Key Questions Answered

  • Retention over acquisition: Getting 10 million users fast is the wrong goal. Build a smaller base of users who have genuinely shifted their behavior and cannot revert to old habits. Once that irreversible habit loop is confirmed, scale it. Every major platform — Robinhood, TikTok, Discord — followed this sequence rather than chasing raw download numbers first.
  • Referral mechanics design: Robinhood's give-a-stock, get-a-stock referral program outperformed standard give-$10, get-$10 models because the reward was a lottery-style share worth anywhere from $2 to $100. The variable reward created excitement and word-of-mouth, while keeping customer acquisition costs lower than competing in Facebook and Google ad auctions directly.
  • TikTok's paid-plus-retention playbook: ByteDance spent heavily on Facebook and Twitter ads to acquire Musically/TikTok users, but the strategy only worked because the product retained nearly everyone.
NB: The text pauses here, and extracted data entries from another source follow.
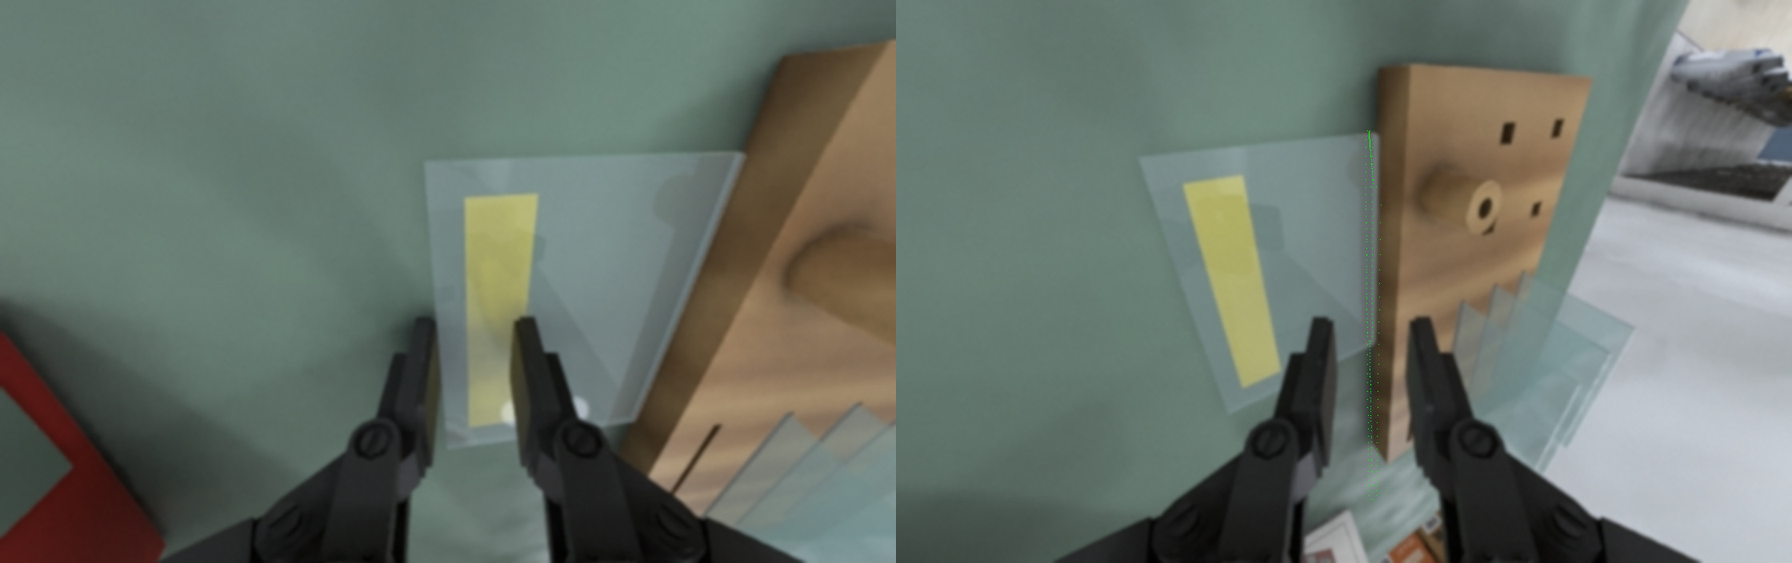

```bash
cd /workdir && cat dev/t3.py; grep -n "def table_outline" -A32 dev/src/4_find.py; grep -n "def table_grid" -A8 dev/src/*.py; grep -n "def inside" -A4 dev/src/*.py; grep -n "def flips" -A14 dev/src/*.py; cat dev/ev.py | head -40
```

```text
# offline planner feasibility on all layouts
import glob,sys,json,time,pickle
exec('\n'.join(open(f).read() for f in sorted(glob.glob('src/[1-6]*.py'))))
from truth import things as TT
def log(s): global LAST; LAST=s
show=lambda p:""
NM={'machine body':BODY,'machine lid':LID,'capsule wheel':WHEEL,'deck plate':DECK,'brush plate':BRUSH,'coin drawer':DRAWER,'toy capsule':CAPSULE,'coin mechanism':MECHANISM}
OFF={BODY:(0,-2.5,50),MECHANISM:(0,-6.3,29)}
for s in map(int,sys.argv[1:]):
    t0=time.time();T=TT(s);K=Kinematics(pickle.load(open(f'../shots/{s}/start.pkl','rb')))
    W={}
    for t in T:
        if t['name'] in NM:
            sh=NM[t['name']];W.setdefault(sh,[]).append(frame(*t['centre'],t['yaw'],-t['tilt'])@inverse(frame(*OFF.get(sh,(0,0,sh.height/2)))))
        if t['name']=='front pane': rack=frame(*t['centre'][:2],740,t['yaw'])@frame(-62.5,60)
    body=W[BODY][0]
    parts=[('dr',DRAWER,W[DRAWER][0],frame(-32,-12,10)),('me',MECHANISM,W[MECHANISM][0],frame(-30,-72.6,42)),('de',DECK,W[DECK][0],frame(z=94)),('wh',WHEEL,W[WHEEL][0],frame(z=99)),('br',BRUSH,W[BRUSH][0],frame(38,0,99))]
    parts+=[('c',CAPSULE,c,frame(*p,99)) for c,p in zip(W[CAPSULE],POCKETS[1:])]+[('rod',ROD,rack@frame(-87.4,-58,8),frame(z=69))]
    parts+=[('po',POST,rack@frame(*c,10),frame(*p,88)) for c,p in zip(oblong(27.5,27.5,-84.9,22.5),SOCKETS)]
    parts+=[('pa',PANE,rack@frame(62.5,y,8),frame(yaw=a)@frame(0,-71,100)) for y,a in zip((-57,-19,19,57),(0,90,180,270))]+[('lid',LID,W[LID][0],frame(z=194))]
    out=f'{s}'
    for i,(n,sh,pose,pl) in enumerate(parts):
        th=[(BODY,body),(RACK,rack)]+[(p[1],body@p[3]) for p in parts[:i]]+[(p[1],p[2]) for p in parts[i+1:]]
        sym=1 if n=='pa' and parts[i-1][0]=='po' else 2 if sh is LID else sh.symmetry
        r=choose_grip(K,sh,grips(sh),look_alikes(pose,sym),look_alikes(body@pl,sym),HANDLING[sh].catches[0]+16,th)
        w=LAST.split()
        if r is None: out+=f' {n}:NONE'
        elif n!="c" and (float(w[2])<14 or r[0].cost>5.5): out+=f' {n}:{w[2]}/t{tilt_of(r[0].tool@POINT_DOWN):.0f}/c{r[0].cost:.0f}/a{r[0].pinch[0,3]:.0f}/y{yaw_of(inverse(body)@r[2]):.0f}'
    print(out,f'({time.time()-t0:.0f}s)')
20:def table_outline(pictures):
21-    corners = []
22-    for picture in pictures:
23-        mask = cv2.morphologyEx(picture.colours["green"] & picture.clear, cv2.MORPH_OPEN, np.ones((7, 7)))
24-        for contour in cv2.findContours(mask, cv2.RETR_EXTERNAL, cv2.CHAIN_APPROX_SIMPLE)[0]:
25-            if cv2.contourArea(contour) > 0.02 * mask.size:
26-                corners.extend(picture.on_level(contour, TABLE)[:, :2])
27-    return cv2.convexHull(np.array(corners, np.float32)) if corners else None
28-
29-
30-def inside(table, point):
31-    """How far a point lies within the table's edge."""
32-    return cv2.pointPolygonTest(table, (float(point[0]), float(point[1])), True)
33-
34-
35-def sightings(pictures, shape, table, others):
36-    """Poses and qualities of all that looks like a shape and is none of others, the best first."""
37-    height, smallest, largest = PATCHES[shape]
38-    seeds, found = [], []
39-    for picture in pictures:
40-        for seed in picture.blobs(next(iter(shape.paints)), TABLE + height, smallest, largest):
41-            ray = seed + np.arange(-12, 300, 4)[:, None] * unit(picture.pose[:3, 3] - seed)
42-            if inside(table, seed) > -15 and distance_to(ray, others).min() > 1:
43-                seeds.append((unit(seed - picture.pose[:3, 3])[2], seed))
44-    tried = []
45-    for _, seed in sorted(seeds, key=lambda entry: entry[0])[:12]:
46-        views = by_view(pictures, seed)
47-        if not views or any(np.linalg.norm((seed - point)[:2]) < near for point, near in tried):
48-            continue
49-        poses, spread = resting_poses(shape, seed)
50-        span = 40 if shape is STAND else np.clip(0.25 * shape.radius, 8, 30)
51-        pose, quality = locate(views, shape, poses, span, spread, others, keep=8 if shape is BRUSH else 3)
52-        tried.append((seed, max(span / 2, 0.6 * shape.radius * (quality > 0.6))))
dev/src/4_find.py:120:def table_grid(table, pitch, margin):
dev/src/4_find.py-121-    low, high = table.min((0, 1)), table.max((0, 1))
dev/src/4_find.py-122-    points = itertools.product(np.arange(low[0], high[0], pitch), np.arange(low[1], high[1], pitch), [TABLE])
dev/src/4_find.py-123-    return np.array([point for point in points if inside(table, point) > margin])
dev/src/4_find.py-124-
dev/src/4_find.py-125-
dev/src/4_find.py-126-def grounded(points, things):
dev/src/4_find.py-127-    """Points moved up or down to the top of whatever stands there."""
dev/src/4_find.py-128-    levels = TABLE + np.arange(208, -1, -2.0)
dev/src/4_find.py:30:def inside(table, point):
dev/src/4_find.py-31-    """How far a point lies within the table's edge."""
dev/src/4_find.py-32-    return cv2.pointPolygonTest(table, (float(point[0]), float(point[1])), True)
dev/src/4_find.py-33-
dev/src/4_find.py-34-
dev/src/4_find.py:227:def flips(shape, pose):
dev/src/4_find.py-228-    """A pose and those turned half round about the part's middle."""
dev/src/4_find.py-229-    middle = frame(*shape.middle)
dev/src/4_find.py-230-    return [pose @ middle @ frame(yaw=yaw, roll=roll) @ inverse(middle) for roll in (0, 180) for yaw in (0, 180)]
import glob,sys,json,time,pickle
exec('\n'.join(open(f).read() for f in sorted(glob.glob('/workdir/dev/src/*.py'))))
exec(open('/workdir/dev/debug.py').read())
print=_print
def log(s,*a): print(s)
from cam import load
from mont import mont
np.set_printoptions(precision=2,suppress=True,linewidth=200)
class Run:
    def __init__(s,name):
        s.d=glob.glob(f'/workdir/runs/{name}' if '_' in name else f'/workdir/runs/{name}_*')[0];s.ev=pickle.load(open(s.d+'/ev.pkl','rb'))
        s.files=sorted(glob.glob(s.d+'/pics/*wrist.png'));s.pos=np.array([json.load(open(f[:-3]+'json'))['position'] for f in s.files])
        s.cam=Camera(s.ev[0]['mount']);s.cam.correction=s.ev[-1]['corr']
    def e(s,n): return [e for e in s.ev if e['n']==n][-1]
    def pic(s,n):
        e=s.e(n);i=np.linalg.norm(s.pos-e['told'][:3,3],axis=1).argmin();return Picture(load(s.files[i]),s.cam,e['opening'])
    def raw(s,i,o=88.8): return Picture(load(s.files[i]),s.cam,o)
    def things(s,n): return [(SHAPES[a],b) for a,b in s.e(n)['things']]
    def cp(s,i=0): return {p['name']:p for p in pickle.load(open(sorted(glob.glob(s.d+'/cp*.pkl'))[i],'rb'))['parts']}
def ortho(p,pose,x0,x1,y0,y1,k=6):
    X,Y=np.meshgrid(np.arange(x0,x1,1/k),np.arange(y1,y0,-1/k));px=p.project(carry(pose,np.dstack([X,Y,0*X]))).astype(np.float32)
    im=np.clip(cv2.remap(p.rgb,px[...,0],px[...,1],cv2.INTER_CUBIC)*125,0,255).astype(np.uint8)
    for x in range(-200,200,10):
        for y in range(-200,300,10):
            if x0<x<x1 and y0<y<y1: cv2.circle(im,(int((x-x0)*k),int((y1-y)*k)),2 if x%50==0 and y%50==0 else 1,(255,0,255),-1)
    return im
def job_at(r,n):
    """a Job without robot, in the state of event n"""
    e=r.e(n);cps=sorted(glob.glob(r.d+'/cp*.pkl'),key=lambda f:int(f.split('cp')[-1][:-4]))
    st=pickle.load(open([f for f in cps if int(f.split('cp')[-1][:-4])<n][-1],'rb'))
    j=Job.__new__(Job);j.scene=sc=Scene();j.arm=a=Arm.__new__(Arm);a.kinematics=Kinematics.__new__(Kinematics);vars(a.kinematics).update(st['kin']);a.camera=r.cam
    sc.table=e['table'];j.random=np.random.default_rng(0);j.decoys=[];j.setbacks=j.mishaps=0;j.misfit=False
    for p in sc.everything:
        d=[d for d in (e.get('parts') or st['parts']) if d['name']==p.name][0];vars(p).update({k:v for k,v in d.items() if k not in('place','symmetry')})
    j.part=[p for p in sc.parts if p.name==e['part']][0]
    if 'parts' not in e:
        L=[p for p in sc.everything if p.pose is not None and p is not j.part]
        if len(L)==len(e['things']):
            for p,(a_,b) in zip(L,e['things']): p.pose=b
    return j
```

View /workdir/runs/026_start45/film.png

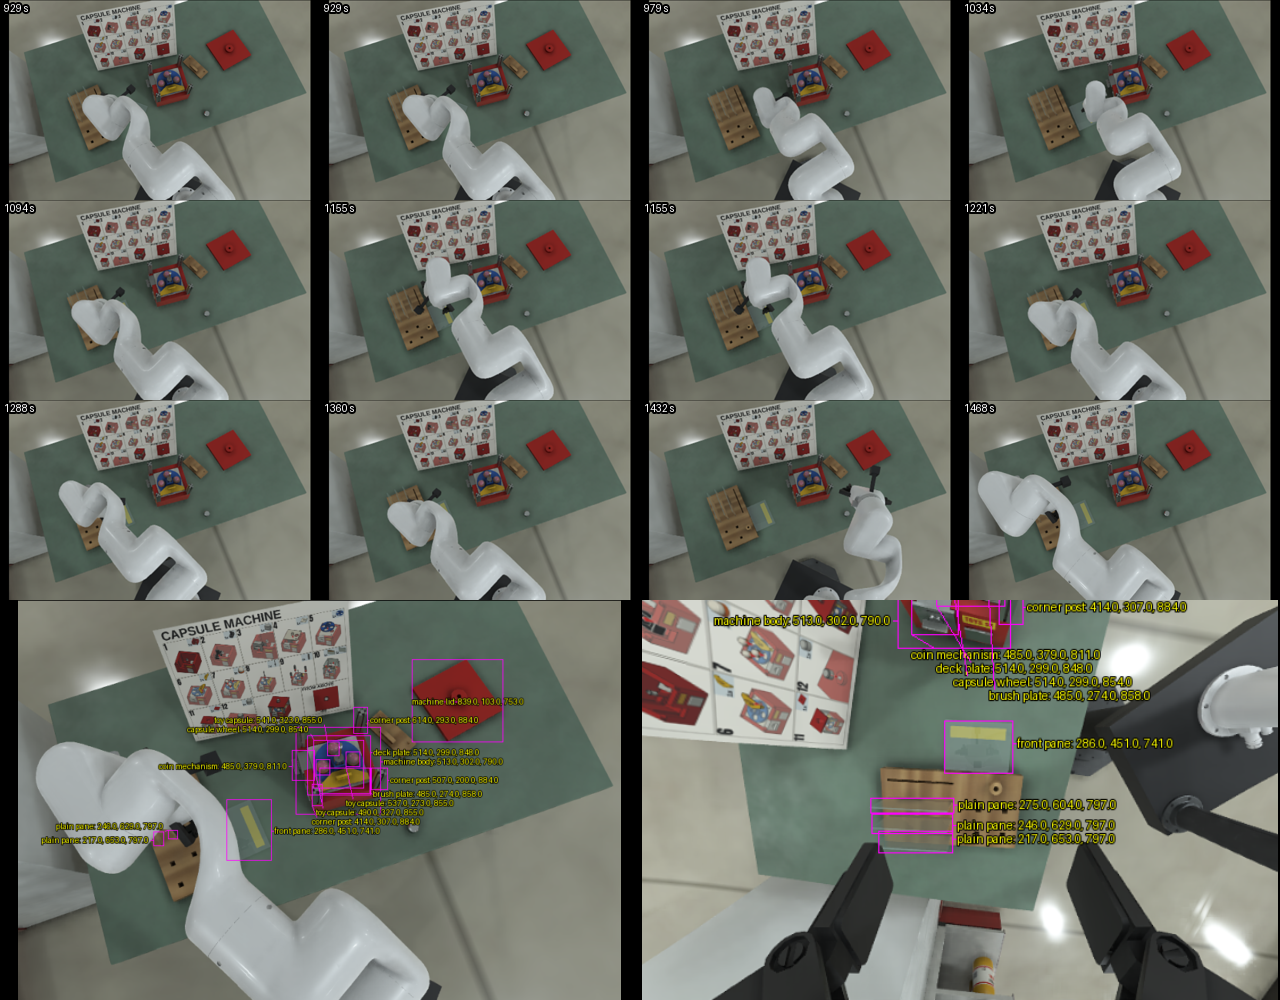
Quibi spent comparable sums and failed because retention was absent. Paid acquisition is viable only when the product loop already demonstrates strong organic stickiness before scaling spend.
  • Personal intelligence as the AI frontier: Apple's Siri AI differentiates by accessing on-device data — mail, messages, calendar, notes — to answer contextual questions without the user manually providing context. This "personal intelligence" layer, where the assistant already knows your information, represents a distinct product category from general-purpose chatbots and opens space for consumer startups building vertical personal assistants.
  • Generative engine optimization (GEO) as the next distribution channel: Consumer AI products need to appear when AI assistants recommend solutions to user problems. Alongside creator-driven word-of-mouth, founders should optimize for agent referrals — structuring content and product data so that ChatGPT, Claude, and similar tools surface their product when users describe relevant problems, replacing traditional SEO as a primary discovery mechanism.

Notable Moment

Elman reveals he left venture capital partly because he doubted whether any new consumer startup could reach billion-user scale against entrenched social networks — then watched ChatGPT prove him wrong by becoming one of the fastest-growing consumer apps in history within roughly three years.